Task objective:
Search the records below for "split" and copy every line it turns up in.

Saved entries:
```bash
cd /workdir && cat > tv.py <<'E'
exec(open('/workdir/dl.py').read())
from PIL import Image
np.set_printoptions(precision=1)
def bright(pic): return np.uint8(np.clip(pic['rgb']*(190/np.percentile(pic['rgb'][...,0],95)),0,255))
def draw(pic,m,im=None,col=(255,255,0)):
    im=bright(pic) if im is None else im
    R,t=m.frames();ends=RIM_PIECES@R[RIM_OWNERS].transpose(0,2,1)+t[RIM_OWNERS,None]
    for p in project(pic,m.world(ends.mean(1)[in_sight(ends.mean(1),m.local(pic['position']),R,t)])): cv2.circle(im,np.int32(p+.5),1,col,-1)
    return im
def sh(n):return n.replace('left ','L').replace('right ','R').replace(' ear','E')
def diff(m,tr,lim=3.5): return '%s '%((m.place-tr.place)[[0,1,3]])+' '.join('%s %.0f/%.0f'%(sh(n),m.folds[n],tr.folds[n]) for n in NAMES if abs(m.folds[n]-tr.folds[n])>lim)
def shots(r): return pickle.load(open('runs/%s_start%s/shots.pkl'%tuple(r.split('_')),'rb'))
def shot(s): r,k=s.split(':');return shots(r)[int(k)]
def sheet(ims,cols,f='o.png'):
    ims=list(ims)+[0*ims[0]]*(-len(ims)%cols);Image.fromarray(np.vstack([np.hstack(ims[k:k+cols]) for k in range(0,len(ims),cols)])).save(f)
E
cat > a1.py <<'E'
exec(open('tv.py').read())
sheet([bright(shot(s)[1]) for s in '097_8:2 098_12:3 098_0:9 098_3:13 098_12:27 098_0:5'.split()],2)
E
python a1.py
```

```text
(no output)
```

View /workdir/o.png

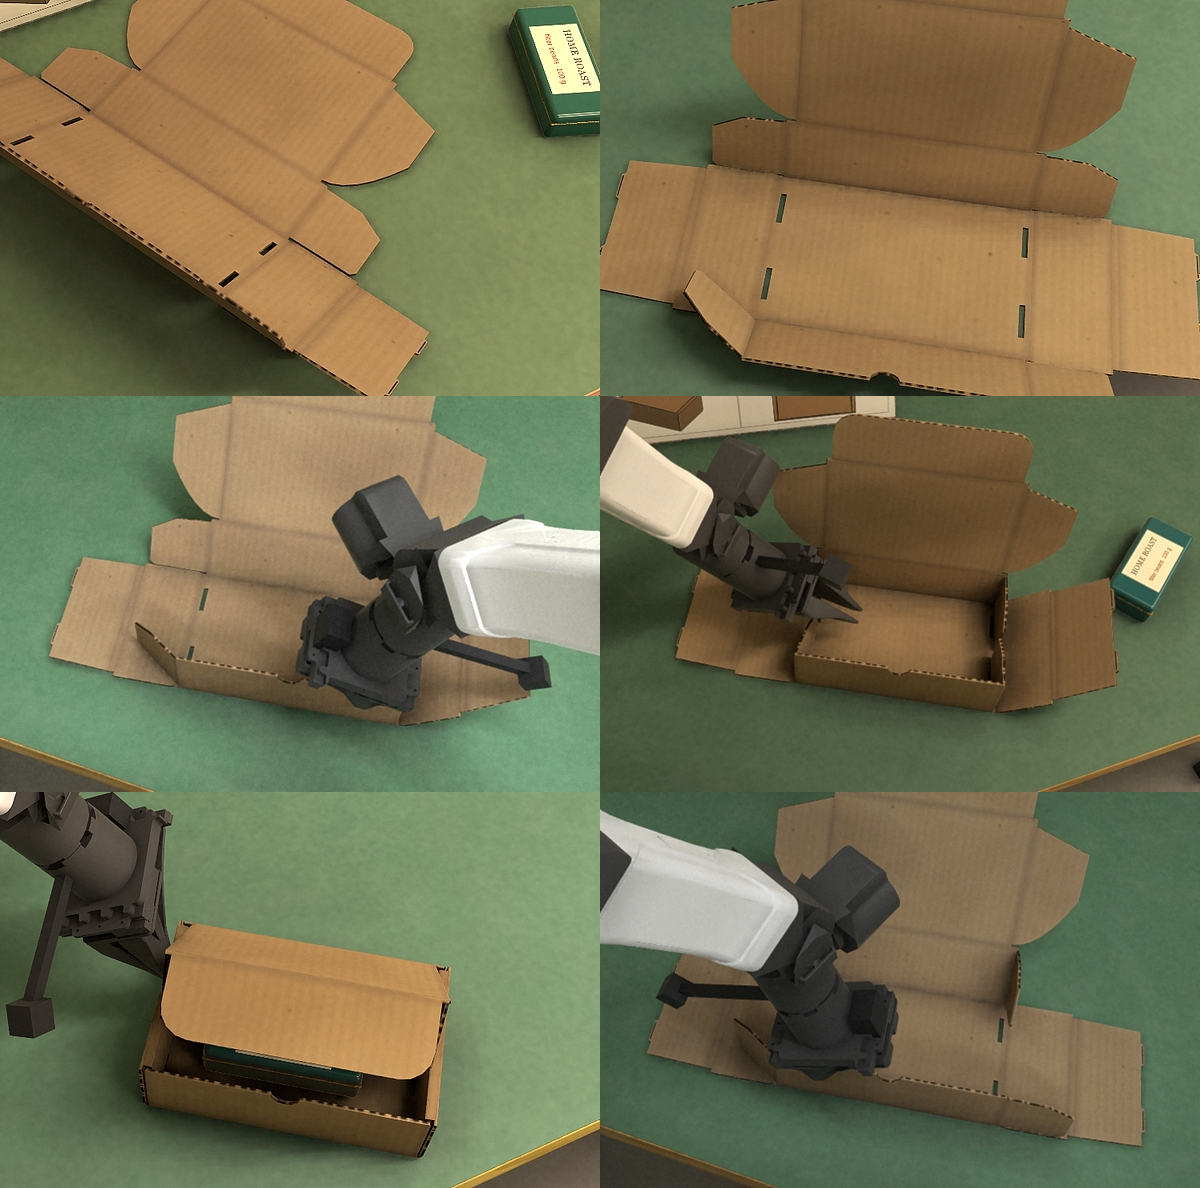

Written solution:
def shots(r): return pickle.load(open('runs/%s_start%s/shots.pkl'%tuple(r.split('_')),'rb'))
def shot(s): r,k=s.split(':');return shots(r)[int(k)]
sheet([bright(shot(s)[1]) for s in '097_8:2 098_12:3 098_0:9 098_3:13 098_12:27 098_0:5'.split()],2)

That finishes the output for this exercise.